In our last post we discussed new incentives that states are giving to home buyers to stimulate the housing market. Those efforts seem to be helping aid the recovery of home prices and have the added benefit of filling up homes that have gone unoccupied since a foreclosure. As a result, the construction industry has started to gear up for increased activity over the next few years, which may be a good sign for Detroit and the rest of Michigan.

“We are going to turn the corner … ’13, ’14, and ’15 are going to be great years for the United States of America,” a local building company CEO told a crowd at an industry conference.

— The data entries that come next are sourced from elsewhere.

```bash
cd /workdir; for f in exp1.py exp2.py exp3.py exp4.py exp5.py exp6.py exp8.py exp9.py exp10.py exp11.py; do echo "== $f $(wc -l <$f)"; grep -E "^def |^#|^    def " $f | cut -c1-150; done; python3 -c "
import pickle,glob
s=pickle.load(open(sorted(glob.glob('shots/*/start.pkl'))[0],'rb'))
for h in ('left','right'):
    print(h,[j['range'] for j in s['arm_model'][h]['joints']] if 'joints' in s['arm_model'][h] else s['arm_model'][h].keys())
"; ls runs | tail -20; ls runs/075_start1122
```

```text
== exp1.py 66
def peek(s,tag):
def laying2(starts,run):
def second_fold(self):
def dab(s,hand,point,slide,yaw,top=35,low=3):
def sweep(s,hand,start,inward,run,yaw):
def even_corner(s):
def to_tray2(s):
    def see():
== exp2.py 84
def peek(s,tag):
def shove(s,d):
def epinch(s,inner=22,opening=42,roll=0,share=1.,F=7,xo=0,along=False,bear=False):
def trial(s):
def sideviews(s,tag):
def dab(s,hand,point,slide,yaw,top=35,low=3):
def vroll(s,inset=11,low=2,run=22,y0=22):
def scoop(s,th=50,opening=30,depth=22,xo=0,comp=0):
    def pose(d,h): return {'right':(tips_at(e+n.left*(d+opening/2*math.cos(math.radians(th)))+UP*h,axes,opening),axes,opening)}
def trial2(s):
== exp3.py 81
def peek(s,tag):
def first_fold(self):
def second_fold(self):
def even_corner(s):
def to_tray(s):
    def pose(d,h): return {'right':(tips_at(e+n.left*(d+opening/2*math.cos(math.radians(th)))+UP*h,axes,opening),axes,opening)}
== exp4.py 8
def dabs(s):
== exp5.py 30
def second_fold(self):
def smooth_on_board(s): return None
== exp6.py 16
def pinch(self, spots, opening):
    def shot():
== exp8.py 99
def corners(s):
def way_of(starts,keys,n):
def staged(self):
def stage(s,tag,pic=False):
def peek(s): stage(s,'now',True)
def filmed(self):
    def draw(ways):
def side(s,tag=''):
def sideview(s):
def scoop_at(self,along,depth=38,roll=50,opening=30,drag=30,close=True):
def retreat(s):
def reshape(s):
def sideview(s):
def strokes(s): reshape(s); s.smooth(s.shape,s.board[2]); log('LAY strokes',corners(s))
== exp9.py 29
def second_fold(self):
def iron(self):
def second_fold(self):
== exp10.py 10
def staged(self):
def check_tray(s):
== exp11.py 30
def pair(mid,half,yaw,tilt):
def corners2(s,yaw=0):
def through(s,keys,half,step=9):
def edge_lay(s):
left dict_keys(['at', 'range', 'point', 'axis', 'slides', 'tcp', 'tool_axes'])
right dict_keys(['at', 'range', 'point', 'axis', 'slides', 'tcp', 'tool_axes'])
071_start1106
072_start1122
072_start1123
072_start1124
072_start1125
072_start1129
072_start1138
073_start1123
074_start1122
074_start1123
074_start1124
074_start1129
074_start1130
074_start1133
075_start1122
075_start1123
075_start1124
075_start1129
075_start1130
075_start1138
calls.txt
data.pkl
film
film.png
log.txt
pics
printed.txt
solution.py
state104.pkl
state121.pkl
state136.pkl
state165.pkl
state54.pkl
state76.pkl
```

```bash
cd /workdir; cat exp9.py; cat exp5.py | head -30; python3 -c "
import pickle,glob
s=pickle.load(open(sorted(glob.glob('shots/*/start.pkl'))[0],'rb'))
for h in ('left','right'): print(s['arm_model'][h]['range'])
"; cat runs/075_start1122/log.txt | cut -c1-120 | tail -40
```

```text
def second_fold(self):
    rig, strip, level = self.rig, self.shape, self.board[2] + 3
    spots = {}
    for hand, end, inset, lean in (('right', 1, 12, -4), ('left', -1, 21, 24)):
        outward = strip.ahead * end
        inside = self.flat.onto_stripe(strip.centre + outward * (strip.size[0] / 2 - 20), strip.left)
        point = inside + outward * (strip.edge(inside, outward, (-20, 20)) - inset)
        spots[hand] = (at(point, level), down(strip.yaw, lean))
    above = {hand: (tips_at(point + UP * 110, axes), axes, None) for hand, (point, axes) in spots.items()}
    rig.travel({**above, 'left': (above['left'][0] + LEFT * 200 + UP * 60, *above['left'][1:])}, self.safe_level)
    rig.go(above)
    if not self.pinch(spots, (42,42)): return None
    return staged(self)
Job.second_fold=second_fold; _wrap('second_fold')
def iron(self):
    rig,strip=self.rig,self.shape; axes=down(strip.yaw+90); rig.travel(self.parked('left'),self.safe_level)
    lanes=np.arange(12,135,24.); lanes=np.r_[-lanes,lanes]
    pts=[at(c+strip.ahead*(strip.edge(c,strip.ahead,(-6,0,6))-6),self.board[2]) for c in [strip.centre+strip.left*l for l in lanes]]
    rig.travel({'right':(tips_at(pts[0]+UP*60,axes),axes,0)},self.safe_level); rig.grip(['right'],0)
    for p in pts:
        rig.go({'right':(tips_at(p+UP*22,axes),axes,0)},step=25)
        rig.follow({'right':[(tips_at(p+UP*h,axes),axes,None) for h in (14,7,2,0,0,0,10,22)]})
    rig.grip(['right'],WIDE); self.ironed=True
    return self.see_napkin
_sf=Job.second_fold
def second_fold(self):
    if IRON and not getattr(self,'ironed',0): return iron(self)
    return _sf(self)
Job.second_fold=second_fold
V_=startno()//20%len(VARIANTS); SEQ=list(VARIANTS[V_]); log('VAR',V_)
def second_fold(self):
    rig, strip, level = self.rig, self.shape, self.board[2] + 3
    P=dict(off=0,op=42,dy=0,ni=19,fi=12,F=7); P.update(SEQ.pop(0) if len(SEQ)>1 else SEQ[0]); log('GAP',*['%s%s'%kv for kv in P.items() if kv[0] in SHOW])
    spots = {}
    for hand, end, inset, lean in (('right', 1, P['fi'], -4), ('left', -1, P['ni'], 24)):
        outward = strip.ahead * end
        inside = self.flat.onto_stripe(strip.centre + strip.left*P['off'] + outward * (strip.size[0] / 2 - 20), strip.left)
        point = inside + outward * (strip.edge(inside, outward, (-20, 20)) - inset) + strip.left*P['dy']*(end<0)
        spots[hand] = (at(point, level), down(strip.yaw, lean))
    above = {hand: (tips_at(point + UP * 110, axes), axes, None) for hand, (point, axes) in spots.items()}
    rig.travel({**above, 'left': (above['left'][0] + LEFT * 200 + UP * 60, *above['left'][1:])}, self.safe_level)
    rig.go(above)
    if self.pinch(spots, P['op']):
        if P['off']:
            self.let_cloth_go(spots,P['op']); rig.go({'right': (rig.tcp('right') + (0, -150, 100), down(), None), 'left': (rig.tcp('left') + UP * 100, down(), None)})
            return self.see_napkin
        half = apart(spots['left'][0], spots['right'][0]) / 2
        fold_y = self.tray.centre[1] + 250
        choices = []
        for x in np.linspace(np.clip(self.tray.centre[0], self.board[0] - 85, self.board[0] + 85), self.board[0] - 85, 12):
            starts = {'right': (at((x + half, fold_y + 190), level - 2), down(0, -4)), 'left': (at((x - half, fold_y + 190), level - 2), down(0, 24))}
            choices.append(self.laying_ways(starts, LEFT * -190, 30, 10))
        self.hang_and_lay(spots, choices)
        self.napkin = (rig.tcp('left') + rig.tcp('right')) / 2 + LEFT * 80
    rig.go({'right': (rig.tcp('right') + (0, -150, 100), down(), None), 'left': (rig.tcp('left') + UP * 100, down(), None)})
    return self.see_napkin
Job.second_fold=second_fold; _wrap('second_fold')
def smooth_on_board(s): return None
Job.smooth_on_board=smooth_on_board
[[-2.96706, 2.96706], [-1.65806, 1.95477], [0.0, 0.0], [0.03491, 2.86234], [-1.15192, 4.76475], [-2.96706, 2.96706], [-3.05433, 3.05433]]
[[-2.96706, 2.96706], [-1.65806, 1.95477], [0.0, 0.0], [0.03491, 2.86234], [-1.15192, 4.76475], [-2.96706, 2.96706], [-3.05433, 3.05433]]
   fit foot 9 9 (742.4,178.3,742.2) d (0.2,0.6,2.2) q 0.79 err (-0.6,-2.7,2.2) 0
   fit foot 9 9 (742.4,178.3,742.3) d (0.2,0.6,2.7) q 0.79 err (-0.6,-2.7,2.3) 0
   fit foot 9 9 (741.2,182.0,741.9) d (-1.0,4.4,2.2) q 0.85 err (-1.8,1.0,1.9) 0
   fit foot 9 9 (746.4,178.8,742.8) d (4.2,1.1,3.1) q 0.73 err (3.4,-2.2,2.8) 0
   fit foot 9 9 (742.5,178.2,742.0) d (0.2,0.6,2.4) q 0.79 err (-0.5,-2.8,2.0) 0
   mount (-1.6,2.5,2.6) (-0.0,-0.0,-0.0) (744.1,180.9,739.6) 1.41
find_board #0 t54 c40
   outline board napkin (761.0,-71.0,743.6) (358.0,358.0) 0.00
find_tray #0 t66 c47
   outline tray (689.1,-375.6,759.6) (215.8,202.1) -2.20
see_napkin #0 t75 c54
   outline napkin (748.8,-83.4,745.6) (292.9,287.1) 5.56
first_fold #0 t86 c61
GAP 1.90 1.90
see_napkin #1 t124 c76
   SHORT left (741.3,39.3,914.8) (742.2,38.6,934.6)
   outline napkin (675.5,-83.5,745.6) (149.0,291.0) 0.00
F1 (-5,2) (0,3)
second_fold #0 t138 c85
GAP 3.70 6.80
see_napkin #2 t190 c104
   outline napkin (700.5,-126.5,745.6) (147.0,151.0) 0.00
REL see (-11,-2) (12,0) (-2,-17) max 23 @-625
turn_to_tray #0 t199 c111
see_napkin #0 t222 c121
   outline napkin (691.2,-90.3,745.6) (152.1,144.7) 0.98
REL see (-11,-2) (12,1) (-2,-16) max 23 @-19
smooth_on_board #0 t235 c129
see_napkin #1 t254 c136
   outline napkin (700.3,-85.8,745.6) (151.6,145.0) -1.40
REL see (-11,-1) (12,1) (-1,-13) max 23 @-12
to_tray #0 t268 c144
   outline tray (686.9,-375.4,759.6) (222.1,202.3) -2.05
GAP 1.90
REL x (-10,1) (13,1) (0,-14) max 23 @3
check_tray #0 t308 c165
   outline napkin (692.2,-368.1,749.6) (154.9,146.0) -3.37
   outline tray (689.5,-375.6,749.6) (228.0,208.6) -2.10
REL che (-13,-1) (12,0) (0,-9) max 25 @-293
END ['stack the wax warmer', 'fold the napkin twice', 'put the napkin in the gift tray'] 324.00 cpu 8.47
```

While home prices here are still about 35 percent below levels at the peak of the housing market, many in Michigan are optimistic about the gradual progress that the state economy is making. Although home prices have fluctuated over the course of the past year, Michigan property values have been steadily improving and are projected to continue to improve at a modest 1 to 2 percent in 2013.

As we discussed in a previous post, existing home inventory has been leveling out, which means that sellers are in a better position and demand for new homes has returned. In southeast Michigan housing starts have increased by 57 percent since the beginning of the year. It is still much lower than pre-recession levels, but represents a significant increase over the past few years.

Last year employment growth in the state was the fifth strongest in the country, which could translate to increased demand for newer or remodeled homes in the future.